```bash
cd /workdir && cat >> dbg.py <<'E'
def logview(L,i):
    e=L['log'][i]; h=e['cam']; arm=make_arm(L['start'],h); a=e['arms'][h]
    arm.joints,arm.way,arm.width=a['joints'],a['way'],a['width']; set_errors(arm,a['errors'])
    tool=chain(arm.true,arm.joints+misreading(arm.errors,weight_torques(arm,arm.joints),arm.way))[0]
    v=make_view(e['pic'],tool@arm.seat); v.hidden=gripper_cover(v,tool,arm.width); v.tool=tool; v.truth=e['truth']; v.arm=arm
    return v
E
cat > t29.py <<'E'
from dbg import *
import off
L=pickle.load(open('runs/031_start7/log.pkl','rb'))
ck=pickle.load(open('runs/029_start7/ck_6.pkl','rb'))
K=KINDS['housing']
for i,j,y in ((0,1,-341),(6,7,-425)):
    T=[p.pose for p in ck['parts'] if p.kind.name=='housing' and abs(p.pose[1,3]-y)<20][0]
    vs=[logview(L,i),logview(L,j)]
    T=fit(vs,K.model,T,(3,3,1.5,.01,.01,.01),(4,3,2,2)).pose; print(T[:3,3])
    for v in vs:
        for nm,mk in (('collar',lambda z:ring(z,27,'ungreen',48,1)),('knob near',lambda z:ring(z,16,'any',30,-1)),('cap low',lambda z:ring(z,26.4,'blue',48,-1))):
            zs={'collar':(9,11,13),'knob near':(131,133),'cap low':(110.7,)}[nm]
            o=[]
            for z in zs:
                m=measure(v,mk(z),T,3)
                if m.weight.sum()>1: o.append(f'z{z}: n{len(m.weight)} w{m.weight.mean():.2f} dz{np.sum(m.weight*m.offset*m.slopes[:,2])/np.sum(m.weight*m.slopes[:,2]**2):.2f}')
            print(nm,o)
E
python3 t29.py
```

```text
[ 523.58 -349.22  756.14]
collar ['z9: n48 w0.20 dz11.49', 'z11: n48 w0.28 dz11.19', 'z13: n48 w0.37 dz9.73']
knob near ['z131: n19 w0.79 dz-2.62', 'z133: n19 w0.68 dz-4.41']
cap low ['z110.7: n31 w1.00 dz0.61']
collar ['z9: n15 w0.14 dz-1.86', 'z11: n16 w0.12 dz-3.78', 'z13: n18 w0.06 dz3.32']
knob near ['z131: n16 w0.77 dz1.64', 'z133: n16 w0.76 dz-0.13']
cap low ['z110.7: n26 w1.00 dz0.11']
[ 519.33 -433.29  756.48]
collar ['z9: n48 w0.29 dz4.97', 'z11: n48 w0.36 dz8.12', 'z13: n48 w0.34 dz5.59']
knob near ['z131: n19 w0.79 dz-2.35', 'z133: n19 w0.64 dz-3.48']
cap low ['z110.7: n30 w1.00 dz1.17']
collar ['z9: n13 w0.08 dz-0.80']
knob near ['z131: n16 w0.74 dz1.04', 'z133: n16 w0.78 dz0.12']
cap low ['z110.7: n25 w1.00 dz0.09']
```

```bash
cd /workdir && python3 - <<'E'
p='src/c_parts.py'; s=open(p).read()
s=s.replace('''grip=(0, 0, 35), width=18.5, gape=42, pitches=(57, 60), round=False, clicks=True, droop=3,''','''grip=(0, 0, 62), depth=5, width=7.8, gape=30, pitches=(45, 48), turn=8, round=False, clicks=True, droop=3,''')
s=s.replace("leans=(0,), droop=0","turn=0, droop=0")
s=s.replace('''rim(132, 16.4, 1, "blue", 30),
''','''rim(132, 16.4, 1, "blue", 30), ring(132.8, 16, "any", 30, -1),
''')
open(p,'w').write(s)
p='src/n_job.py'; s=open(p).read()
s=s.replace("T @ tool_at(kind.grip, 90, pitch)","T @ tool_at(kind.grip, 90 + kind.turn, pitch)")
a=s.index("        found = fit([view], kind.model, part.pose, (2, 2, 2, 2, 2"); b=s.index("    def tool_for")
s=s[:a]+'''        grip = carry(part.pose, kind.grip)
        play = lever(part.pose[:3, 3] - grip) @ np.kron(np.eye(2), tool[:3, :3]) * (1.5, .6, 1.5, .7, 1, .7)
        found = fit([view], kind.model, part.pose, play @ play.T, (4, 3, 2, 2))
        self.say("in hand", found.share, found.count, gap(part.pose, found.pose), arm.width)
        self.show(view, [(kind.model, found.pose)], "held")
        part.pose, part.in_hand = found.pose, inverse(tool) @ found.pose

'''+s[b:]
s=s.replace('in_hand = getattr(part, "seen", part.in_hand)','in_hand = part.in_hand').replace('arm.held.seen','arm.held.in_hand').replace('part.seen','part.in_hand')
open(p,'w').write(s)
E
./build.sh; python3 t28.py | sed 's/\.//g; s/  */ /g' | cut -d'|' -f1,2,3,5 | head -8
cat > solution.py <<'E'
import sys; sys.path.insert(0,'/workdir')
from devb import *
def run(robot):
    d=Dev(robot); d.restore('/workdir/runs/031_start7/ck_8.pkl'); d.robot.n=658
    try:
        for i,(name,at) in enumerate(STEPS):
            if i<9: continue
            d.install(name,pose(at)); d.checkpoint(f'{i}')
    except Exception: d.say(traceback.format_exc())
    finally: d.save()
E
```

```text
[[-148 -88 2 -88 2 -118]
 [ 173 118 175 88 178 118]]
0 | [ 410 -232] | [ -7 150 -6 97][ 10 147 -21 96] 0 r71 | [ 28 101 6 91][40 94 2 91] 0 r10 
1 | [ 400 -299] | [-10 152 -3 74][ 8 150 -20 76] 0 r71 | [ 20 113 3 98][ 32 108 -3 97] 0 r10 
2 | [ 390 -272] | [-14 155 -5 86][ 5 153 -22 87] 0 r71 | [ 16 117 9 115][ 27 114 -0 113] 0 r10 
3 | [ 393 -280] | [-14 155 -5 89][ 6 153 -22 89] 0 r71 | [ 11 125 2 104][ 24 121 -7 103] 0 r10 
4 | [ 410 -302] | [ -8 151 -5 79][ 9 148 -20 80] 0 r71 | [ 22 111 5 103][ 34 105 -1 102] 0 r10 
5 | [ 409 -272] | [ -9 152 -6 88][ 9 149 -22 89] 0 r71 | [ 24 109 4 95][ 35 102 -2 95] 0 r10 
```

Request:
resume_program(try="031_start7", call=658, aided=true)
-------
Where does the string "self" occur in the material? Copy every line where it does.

        self.say("in hand", found.share, found.count, gap(part.pose, found.pose), arm.width)
        self.show(view, [(kind.model, found.pose)], "held")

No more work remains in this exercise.